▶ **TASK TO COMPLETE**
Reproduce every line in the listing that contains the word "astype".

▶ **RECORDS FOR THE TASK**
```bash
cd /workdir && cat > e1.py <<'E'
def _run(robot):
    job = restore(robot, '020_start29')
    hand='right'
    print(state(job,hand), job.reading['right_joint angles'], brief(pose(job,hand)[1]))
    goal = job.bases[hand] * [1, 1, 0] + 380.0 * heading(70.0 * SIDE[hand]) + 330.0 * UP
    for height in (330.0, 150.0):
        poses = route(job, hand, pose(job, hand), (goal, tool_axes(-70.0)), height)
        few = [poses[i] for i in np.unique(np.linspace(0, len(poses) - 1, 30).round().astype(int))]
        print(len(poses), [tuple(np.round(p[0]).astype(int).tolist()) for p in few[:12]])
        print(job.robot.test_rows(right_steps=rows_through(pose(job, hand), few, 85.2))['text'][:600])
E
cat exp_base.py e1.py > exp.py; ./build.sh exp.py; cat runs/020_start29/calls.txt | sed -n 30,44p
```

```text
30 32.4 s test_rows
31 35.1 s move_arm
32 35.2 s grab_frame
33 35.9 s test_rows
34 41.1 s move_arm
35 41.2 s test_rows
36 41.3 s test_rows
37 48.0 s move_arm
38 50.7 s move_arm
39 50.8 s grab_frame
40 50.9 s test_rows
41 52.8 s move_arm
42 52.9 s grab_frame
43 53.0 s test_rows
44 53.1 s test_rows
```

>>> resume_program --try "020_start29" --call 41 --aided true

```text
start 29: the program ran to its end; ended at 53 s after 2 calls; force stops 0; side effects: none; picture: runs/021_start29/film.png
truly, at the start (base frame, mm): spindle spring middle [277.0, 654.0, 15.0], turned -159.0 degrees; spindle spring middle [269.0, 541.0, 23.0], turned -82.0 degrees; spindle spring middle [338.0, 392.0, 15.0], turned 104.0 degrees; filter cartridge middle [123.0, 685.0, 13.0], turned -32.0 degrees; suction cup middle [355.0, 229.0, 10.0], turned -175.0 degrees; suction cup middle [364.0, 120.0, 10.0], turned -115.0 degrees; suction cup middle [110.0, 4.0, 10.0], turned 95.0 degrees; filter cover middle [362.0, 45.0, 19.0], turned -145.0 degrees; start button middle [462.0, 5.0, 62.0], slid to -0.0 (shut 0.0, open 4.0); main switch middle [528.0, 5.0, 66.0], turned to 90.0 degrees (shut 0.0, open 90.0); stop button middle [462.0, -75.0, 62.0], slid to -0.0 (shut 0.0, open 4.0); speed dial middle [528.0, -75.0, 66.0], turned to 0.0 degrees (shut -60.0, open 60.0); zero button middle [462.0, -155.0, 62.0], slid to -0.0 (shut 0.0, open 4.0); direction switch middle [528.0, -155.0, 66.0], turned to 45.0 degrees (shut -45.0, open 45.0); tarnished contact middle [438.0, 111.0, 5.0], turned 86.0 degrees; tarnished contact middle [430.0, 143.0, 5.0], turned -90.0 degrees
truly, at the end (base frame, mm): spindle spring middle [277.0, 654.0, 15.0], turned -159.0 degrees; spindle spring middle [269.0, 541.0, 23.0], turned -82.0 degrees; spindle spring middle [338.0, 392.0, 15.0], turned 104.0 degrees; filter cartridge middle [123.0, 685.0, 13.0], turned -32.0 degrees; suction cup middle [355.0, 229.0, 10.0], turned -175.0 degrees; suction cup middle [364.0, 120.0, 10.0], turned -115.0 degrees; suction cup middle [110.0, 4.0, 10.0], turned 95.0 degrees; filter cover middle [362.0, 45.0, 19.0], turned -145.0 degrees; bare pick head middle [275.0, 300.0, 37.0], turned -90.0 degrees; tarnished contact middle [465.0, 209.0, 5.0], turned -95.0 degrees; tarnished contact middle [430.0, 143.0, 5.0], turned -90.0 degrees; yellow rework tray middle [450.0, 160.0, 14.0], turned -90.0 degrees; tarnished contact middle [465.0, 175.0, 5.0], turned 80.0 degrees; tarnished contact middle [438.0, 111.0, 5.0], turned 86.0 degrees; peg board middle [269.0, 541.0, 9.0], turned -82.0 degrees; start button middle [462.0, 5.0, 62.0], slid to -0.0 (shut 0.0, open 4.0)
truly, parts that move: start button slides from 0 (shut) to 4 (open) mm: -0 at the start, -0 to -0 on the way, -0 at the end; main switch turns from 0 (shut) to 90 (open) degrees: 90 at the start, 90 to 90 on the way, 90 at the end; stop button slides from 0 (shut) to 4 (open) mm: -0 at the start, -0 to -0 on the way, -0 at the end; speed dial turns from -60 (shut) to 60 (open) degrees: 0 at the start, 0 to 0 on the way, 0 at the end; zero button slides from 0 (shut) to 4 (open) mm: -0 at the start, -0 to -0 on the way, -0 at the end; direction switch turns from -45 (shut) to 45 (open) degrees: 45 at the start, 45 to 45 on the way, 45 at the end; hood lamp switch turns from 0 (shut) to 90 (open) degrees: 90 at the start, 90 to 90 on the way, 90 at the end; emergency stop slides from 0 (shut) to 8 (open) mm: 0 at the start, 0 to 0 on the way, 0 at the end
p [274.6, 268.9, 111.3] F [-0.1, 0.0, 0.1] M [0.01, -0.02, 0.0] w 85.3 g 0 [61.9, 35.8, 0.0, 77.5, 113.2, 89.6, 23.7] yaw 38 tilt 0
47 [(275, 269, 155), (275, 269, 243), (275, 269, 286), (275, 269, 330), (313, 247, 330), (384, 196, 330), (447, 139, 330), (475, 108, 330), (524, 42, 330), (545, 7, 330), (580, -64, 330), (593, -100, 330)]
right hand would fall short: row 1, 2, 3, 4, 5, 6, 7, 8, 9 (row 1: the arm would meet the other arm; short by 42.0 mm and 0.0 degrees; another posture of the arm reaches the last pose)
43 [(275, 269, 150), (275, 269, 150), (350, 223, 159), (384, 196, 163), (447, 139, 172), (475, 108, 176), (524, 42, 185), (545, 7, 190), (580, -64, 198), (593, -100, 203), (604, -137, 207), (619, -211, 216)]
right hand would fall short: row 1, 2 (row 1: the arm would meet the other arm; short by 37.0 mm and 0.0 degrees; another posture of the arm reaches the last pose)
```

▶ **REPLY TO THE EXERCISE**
        few = [poses[i] for i in np.unique(np.linspace(0, len(poses) - 1, 30).round().astype(int))]
        print(len(poses), [tuple(np.round(p[0]).astype(int).tolist()) for p in few[:12]])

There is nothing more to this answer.